Una oferta mayorista en Fibra… ¿tiene sentido?

Se lleva especulando mucho sobre la posibilidad de que la CNMC obligue a Telefónica a revender su fibra a un precio regulado, y como se suele decir, cuando el río suena, agua lleva.

Quizás no se quede en más que en otra estratagema de la CNMC para adquirir fuerza de negociación, pero al margen de si es o no cierto y de cómo afectaría al mercado, tecnológicamente es un disparate.

Las conexiones de Fibra al contrario que las de xDSL, son punto-multipunto. Esto implica que el caudal está compartido en el último tramo.

Un GPON de los que actualmente se despliegan tiene una capacidad de 2,5 Gbps en bajada y 1,25 Gbps en subida compartidos por todos los usuarios del PON, que pueden llegar a ser 64. Suponiendo una división estricta (sin ganancia estadística) hay menos de 50 megas de bajada y 25 de subida garantizados por usuario.

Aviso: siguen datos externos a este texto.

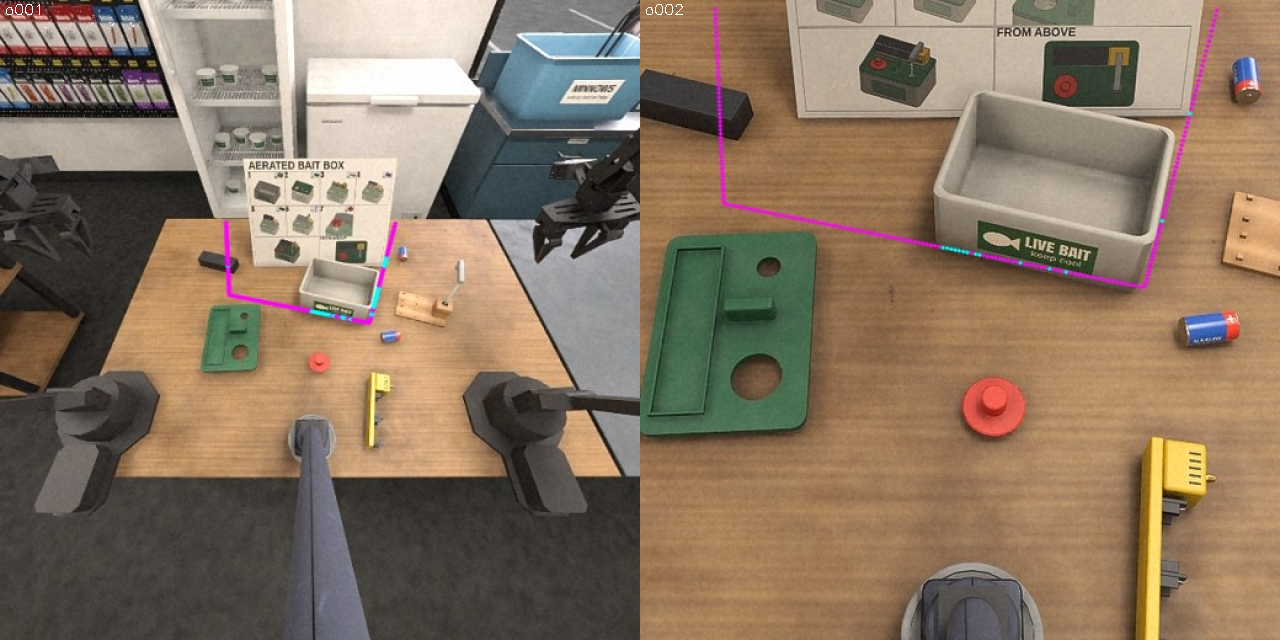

Ahora mismo es complicado que se acerquen a 64 los clientes de un PON, aunque seguramente ya haya zonas con PONes saturados. En cualquier caso, en un futuro el apagado de las centrales de cobre será una realidad, y muchos clientes tendrán que abrazar la fibra si o si.

Esto significa que el tráfico dentro del PON va a tener una limitación adicional que si bien con una agregación estadística adecuada, es decir una planificación del despliegue adecuada no debería de darse con las velocidades actuales.

Pero aquí entra otro factor adicional y es que no todas las operadoras juegan al mismo juego, simplemente porque su situación en el mercado no es la misma.

Por ejemplo Movistar regala la televisión como arma diferenciadora y la televisión consume un ancho de banda muy prioritario. Esto hace que el ancho de banda disponible en el PON se vea reducido según la cantidad de usuarios que haya viendo la televisión (obviando situaciones con multicast).

En cambio Jazztel vende líneas móviles a precio de saldo. Digamos que lo que paga a Orange por el móvil es lo que le repercute al cliente. Y al igual que Ono lo hace porque no es su negocio, para ellos los móviles son algo que hay que empaquetar porque el resto lo están vendiendo. En el ámbito de la fibra Jazztel se ha tirado a la piscina con los 200 megas simétricos, pero no es una velocidad que se pueda dar con una calidad aceptable en un PON saturado con clientes con dicha velocidad, porque con esa velocidad de subida sólo entran 6 clientes sin pisarse en un PON de 64. Y en el caso de la subida la situación si que se vuelve especialmente problemática porque un simple cliente de p2p es capaz de llenar 200 megas de subida de forma continua, y aquí no hay ganancia estadística que valga.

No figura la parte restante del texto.